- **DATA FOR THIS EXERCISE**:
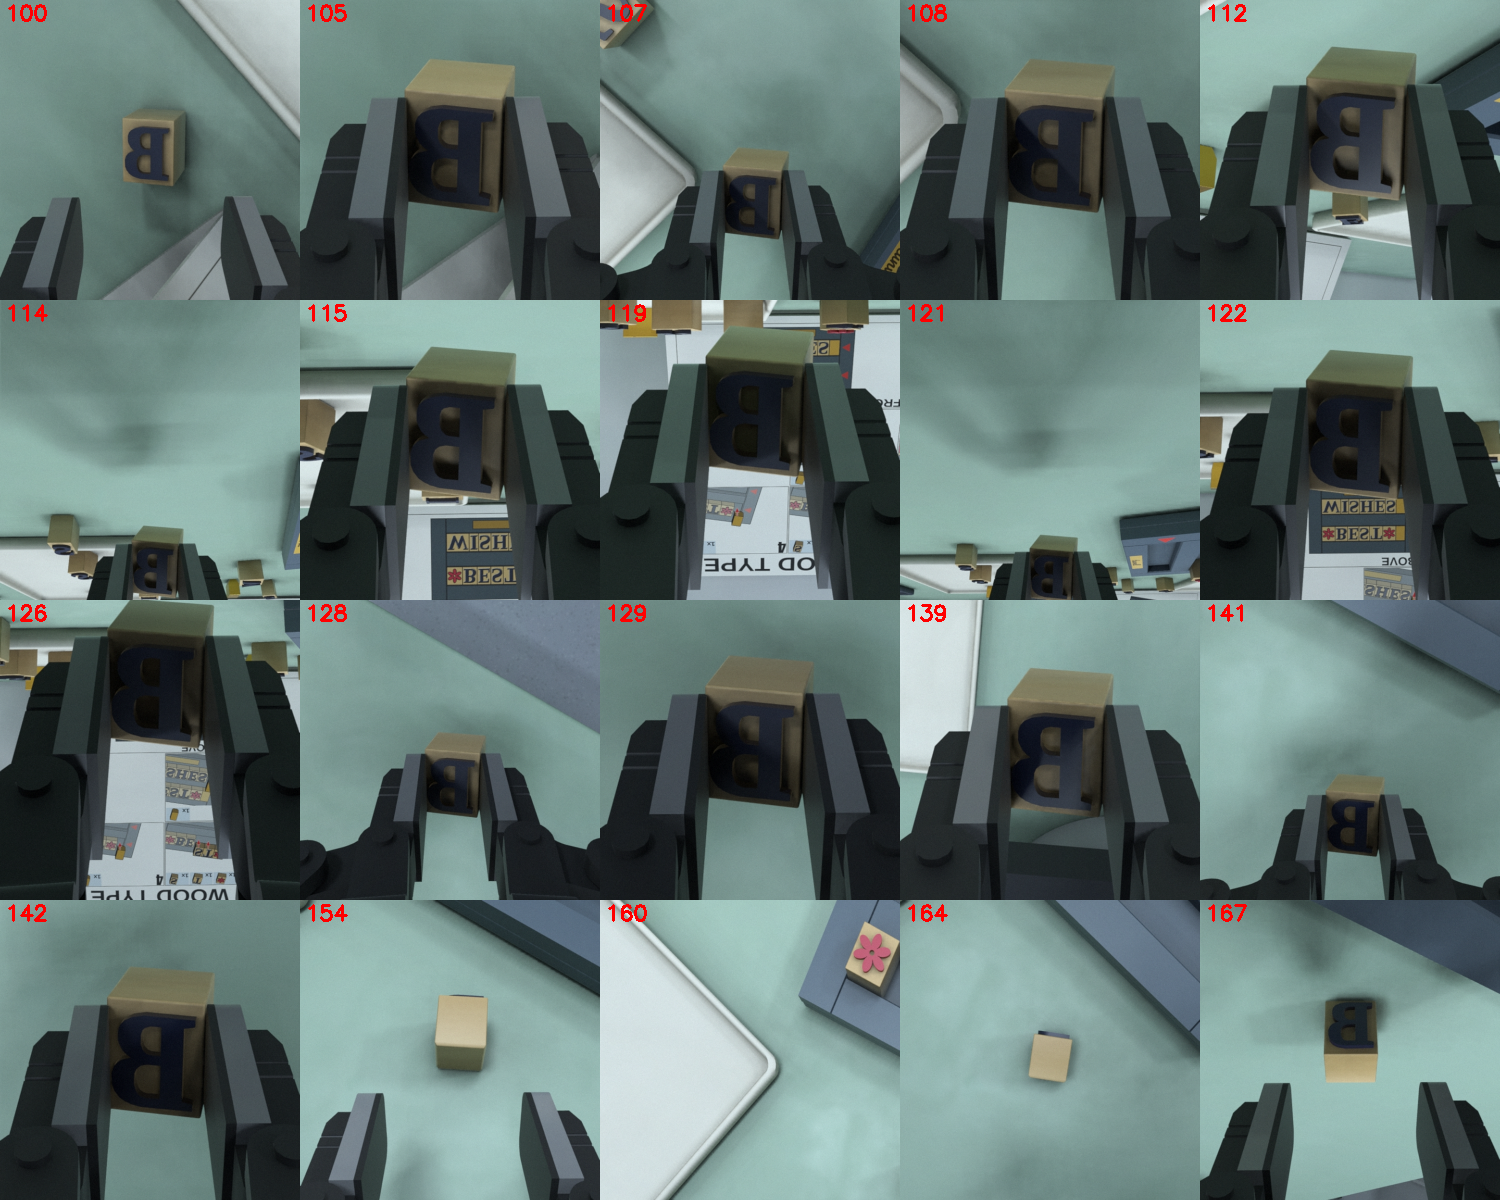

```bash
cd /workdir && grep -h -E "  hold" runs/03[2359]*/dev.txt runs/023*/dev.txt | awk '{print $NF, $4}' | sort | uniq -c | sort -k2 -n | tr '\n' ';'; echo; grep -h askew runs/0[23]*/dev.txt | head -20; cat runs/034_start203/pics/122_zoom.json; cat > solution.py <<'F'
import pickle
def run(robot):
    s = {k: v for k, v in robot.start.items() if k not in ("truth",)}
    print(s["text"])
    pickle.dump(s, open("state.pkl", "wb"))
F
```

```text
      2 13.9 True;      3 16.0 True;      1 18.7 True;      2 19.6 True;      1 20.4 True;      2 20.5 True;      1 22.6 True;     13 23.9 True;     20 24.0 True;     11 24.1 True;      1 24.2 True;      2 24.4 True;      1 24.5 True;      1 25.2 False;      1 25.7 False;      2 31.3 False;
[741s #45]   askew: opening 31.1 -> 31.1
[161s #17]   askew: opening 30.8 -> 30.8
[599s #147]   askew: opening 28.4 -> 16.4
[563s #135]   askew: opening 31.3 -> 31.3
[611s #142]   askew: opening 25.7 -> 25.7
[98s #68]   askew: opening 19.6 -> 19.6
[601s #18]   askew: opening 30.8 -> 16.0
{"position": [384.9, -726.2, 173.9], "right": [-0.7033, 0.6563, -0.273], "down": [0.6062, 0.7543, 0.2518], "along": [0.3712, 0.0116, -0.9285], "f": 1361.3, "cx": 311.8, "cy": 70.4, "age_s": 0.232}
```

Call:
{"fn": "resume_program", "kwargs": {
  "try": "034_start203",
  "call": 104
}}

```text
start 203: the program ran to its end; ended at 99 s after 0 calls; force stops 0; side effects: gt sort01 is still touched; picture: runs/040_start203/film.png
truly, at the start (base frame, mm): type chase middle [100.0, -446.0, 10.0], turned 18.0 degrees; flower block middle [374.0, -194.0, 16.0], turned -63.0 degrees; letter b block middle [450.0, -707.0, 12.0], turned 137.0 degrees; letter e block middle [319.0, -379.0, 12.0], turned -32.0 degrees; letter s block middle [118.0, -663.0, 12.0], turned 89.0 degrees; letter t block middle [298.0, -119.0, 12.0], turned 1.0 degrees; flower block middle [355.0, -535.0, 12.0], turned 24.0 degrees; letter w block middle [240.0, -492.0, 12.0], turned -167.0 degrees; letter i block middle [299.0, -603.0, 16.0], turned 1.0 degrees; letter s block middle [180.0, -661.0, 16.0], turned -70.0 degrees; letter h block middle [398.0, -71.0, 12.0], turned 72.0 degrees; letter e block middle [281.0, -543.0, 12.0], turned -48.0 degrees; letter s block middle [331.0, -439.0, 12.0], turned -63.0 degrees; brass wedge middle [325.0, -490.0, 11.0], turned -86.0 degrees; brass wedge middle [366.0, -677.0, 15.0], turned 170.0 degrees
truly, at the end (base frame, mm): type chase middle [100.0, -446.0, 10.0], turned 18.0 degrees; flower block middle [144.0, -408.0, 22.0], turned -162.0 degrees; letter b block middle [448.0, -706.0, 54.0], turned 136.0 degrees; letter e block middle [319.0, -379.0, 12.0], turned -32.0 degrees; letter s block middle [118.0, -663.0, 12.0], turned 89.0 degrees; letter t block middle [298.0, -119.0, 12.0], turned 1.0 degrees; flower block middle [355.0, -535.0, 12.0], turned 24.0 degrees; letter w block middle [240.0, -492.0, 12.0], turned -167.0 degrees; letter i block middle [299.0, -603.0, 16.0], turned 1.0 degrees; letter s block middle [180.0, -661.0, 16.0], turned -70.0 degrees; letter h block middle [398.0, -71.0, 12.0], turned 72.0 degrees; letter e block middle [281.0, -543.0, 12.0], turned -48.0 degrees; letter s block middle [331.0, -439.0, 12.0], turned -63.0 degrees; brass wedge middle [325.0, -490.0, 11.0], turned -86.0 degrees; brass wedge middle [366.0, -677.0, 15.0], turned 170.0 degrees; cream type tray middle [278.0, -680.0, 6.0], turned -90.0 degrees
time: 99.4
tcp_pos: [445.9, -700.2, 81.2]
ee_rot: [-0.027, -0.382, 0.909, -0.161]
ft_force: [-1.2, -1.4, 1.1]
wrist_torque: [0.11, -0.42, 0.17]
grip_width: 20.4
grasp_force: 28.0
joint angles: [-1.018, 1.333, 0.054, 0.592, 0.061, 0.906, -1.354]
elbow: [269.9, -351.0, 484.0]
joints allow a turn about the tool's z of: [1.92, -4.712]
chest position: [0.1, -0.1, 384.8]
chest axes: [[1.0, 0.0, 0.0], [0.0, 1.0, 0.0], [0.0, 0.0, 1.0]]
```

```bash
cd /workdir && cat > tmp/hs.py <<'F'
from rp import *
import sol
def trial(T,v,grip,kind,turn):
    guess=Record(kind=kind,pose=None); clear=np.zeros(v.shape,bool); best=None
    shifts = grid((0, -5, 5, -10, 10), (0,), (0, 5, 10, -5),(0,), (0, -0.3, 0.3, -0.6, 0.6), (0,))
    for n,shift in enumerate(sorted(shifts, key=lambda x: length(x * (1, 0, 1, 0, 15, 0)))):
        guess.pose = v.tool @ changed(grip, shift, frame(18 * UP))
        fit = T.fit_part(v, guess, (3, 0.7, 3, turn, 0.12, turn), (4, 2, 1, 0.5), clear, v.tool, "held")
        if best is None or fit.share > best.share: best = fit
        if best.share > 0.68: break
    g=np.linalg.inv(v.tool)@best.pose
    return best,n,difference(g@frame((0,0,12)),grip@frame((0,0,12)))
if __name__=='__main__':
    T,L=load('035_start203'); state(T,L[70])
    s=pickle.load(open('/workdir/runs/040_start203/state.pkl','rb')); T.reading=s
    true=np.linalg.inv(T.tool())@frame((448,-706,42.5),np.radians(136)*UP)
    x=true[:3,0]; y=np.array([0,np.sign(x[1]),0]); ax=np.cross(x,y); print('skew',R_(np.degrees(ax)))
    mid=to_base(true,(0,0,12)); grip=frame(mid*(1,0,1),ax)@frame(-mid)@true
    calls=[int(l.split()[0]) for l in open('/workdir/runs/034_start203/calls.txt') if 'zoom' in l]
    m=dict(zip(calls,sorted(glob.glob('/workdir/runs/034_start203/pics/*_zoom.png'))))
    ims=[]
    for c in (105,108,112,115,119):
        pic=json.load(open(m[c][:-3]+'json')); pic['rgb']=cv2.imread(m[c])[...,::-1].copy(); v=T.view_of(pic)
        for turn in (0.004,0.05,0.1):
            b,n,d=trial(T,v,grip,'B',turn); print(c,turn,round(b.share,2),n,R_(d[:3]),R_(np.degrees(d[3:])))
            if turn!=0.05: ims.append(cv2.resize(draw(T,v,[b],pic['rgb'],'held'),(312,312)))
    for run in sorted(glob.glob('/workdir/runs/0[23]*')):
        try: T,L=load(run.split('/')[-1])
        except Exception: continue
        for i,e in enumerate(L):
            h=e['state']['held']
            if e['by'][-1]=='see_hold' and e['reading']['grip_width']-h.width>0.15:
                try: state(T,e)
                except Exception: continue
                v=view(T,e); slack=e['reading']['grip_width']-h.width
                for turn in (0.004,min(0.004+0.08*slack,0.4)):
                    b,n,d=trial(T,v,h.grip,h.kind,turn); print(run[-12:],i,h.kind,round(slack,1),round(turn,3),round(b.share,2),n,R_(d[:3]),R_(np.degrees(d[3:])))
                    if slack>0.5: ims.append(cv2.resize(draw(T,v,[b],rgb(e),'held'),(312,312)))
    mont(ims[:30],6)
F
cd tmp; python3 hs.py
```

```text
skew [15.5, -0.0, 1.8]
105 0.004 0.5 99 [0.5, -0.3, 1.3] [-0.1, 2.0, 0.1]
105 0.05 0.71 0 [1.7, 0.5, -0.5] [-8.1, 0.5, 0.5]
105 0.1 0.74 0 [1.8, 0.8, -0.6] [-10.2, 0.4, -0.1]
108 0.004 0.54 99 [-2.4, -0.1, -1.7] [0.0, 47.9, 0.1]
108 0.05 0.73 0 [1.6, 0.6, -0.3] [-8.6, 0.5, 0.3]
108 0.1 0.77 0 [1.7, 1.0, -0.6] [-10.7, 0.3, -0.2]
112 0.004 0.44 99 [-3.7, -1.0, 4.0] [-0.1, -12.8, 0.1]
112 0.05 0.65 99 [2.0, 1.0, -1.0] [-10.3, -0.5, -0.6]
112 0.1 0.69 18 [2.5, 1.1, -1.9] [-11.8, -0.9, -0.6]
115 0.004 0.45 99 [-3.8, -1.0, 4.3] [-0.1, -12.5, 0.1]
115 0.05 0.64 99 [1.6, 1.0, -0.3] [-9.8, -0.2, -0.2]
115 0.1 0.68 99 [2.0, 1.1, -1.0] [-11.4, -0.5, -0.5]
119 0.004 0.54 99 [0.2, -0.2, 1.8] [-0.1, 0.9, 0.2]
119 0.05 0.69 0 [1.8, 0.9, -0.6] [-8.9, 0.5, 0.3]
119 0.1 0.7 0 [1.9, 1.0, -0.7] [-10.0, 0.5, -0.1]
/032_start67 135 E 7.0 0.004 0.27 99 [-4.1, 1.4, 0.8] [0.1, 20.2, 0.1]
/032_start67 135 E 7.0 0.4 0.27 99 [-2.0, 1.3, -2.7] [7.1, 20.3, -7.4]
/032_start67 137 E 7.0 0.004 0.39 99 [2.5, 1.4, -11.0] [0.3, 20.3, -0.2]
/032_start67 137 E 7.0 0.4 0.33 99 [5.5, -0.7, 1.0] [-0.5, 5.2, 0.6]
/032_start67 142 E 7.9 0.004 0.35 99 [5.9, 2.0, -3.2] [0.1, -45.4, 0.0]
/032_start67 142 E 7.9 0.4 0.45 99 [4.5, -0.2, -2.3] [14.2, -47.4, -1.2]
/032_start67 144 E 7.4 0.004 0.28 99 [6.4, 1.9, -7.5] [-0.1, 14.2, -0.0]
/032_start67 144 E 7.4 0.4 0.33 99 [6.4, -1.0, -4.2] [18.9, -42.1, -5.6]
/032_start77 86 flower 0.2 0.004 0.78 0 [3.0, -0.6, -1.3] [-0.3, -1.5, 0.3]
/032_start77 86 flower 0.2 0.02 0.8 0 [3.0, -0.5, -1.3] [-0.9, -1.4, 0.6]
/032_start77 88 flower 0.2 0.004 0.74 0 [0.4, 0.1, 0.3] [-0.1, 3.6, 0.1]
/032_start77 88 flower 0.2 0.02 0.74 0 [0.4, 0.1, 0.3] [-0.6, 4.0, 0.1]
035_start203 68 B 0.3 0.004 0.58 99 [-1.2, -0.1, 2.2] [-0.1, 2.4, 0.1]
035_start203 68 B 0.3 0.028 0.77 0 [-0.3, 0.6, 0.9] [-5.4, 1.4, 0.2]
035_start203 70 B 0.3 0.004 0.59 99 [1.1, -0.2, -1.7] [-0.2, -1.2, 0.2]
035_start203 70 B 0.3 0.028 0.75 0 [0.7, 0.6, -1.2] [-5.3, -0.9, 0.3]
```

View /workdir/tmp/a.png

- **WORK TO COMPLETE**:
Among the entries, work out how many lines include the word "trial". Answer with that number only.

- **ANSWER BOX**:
3